Col. E.G. Marshall to Asst Adjt General Department of the East, Jan 23, 1864: “I have the honor to state that my Regiment has lately been re-organized as a Heavy Artillery Regiment that two companies now at Fort Hamilton have not received any instruction in Artillery – Since my arrival at this Post I have established Artillery and Infantry schools of instruction for officers, besides having both Artillery and Infantry drills. I hope by spring to have the six companies of my Regiment now at this Post in an excellent state of discipline ..." [He also had about 150 men of 4th US Infantry under him.]

"It would be my ambition to get these under perfect discipline and well instructed in both Artillery and Infantry drills- My Regiment having been so lately organized must be in a wretched state of discipline and I must earnestly request the transfer of Companies ‘E’ and F to this post--There is not an officer or man in my Regiment that does not need instruction and I trust by the assistance of the Heads of Departments over me to finally have a Regiment which will be worthy of the service to which it belongs.”

“H. Qrs.
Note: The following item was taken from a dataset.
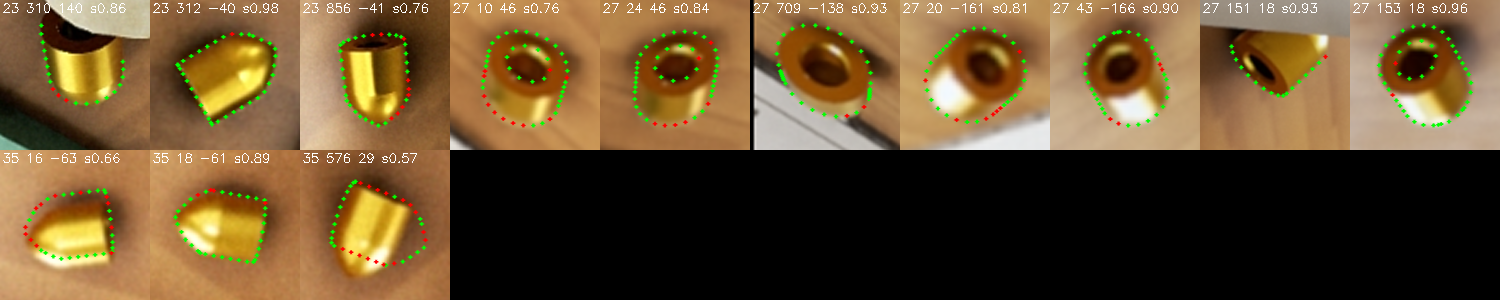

U. S. Troops N.Y. C. & Harbor N. Y. March 22, 1864. The proceedings and finding in the case of Private Samuel Thorpe, Co E 14th N. Y. V. A., are approved, but the sentence is disapproved. Private Thorpe is duly convicted of the offence of ‘deserting his post in time of war,’ [he slept in a tent while on guard duty] and as such, is punishable by the law with death, or other severe punishment. The sentence ‘to have his head shaved and be drummed out of camp’ as a sole punishment for this aggravated offence does not meet the ends of justice, and would, if executed, be incompatible with the interests of the service. The proceedings are not returned to the Court for revision in consequence of its already extended session and the requirements of the officers for other service. Private Thorpe is released from confinement and restored to duty, with the warning that a repetition of such conduct will be punished by the severest penalty of the law. … By order of Brigadier General Stannard.”